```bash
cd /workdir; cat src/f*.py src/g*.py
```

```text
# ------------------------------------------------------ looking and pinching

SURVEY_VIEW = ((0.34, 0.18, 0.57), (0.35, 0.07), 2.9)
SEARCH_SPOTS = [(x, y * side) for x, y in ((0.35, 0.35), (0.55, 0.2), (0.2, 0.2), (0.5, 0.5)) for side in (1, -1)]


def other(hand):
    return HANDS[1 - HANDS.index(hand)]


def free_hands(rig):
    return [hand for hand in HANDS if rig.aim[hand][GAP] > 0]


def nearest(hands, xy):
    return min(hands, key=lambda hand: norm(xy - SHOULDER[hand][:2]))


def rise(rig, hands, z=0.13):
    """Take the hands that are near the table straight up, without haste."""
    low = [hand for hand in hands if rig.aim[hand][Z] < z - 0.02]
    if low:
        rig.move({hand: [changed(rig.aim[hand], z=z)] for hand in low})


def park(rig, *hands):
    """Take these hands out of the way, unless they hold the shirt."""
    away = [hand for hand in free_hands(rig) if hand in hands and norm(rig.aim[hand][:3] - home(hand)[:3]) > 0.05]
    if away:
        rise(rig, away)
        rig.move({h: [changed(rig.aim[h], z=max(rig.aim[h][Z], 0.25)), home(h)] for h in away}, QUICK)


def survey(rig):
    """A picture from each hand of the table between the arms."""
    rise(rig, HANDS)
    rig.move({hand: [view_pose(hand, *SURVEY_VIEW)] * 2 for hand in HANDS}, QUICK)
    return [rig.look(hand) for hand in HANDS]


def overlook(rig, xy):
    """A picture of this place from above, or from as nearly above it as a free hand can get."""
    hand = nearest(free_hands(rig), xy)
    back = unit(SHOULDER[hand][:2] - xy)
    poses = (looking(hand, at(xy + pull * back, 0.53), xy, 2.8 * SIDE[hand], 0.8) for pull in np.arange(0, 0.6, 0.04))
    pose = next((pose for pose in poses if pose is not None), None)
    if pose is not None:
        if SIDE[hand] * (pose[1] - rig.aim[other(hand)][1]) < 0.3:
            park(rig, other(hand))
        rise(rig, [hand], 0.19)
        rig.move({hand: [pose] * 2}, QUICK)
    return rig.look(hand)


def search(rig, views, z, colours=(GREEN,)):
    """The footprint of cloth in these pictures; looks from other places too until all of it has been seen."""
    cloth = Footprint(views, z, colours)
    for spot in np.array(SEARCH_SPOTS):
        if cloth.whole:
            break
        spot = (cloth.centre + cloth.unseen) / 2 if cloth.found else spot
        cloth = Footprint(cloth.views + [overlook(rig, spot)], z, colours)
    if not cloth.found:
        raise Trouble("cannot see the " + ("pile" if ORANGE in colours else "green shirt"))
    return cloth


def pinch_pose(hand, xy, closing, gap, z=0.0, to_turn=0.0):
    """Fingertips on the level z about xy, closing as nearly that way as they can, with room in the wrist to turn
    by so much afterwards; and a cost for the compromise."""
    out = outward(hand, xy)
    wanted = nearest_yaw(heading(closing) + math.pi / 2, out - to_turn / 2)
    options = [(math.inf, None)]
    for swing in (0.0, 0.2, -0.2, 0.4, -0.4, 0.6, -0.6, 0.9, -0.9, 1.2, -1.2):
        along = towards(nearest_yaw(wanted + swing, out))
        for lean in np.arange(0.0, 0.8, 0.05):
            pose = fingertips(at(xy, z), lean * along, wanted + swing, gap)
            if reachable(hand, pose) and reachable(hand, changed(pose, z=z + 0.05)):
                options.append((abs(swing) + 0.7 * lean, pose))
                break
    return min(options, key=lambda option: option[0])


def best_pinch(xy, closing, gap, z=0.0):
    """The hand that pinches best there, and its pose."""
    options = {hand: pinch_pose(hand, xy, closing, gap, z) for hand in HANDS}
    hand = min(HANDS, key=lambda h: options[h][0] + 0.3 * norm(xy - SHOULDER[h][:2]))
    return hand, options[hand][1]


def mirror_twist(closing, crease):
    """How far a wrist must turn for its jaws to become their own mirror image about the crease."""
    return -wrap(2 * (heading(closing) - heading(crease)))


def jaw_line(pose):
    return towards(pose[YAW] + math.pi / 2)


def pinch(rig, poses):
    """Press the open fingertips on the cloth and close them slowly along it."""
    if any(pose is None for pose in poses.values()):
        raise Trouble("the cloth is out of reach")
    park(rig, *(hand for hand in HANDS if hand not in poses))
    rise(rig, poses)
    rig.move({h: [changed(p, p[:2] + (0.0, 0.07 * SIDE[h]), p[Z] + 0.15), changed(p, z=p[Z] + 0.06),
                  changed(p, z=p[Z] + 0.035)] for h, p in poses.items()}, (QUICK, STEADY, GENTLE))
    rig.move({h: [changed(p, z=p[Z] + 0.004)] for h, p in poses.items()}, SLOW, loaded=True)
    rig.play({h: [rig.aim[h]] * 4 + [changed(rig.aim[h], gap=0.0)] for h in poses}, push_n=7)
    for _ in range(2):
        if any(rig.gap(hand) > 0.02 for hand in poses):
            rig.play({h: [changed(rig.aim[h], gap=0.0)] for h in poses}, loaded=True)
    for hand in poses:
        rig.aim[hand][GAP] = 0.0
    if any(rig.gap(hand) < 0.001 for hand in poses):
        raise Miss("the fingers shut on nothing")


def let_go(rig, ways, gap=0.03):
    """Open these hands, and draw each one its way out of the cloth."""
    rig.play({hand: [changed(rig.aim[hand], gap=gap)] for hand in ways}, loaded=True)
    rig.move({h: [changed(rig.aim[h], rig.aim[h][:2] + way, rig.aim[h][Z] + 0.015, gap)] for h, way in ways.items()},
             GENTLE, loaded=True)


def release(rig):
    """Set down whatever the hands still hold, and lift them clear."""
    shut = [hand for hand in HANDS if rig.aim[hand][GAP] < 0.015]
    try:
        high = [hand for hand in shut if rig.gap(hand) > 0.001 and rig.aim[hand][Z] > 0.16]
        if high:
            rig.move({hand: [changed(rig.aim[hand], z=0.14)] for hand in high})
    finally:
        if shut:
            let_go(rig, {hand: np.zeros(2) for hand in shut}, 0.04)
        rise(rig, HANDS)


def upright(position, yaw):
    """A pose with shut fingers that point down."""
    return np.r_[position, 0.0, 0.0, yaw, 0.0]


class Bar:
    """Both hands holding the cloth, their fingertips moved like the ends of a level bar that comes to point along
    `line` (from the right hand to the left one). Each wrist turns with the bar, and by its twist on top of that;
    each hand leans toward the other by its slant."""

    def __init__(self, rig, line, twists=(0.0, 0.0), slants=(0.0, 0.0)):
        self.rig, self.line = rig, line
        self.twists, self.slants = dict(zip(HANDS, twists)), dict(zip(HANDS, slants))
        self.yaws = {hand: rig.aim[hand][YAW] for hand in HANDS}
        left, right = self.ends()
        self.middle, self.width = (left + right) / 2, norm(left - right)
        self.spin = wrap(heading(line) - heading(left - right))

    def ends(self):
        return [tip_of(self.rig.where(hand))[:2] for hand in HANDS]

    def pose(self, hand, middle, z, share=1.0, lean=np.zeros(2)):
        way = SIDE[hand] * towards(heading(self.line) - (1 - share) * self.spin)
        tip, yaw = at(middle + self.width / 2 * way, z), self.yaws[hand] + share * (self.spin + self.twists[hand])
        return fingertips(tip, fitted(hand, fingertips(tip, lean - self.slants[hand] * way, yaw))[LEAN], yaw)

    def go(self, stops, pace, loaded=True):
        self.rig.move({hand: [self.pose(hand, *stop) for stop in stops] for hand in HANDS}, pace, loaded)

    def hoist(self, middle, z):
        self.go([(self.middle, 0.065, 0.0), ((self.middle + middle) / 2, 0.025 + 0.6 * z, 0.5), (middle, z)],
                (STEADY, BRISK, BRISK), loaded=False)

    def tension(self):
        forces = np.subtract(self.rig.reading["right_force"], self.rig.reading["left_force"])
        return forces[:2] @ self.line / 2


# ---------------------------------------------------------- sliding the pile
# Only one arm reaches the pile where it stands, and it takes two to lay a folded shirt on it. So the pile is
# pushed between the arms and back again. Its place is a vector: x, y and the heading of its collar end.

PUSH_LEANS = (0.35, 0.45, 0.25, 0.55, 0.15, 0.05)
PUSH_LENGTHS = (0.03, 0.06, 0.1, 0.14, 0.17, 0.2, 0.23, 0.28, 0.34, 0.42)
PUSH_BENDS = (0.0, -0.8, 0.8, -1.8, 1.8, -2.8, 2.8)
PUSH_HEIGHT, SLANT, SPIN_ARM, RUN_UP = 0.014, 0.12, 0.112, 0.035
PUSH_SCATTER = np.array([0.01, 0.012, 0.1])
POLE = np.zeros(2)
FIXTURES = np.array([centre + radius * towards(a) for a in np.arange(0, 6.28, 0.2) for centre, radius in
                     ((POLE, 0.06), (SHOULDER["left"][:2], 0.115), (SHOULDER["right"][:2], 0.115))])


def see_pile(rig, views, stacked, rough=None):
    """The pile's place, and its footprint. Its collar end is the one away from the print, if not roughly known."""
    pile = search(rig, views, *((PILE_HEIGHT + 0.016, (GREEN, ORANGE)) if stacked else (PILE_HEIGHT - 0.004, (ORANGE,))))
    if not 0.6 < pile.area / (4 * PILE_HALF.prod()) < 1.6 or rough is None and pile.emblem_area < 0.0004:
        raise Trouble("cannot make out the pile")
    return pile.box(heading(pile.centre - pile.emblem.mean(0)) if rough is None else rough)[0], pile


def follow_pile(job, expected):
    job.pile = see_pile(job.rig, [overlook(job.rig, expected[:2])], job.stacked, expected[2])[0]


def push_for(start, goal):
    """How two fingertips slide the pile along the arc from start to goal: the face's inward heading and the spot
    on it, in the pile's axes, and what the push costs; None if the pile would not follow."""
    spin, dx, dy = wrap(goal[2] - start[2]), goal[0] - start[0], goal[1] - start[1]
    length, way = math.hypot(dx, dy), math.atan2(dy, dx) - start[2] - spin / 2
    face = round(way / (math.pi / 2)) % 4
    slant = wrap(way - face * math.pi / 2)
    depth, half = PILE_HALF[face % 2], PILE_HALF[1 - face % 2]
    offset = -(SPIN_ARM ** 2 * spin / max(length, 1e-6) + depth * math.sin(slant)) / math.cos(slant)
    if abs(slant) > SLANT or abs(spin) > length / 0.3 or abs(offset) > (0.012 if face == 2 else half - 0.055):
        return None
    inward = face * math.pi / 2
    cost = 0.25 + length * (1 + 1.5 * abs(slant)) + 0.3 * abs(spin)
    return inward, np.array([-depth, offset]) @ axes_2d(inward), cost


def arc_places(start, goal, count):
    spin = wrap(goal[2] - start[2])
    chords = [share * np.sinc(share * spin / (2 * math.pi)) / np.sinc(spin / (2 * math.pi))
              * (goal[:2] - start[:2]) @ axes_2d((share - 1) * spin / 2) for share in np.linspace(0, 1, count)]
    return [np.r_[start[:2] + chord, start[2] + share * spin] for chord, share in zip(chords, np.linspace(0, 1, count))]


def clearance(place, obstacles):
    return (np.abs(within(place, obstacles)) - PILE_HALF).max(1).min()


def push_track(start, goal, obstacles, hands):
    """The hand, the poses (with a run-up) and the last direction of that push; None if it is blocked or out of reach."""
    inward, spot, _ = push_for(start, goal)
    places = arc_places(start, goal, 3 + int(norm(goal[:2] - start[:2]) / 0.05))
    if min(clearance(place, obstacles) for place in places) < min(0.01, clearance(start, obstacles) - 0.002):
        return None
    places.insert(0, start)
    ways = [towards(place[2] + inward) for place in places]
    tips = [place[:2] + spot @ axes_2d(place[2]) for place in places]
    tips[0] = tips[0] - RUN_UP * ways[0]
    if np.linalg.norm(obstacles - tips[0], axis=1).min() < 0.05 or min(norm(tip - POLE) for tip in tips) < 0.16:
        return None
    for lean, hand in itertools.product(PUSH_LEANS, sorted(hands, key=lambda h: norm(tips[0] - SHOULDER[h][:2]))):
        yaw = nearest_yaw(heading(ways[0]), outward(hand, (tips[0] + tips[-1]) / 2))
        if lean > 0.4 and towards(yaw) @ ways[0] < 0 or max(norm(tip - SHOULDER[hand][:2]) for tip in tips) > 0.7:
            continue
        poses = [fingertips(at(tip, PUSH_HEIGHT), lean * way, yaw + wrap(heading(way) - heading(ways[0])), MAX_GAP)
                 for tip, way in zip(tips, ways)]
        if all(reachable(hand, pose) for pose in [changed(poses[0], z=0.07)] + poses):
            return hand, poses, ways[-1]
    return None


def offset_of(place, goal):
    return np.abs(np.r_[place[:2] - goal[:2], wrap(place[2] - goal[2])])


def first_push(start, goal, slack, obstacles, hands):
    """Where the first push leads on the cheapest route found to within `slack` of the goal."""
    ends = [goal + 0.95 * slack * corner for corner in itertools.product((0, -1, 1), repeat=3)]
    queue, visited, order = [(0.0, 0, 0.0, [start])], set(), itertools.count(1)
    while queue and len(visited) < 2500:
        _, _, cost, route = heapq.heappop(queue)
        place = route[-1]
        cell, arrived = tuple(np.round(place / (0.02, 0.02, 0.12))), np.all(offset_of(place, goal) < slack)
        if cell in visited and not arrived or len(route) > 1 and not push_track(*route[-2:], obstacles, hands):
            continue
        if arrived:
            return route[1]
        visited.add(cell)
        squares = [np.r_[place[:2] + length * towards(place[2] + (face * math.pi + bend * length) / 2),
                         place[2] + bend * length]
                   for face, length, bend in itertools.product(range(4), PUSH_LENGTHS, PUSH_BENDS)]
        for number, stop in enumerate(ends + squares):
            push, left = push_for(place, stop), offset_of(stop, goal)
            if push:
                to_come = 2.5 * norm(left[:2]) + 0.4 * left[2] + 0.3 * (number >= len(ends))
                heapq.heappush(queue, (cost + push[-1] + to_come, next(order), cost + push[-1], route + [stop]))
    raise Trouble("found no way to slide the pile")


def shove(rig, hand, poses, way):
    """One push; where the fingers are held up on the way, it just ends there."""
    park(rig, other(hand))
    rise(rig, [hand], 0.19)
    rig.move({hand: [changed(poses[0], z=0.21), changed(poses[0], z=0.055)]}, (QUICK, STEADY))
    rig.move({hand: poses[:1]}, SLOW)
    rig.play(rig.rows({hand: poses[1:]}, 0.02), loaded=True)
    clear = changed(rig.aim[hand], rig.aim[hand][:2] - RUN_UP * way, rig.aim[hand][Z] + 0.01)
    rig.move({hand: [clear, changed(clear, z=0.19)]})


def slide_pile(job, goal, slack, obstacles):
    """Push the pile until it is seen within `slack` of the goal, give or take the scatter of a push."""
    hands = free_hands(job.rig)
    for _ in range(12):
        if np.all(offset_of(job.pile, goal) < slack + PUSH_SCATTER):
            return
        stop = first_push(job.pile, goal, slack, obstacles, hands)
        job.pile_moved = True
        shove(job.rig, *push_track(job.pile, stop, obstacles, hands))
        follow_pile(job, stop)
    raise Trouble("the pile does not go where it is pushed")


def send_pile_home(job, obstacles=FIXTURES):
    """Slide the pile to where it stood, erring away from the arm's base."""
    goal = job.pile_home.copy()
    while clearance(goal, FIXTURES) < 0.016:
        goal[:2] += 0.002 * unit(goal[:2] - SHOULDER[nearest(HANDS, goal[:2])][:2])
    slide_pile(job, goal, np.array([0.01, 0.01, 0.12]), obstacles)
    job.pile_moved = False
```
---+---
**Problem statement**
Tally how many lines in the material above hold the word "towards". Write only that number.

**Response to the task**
7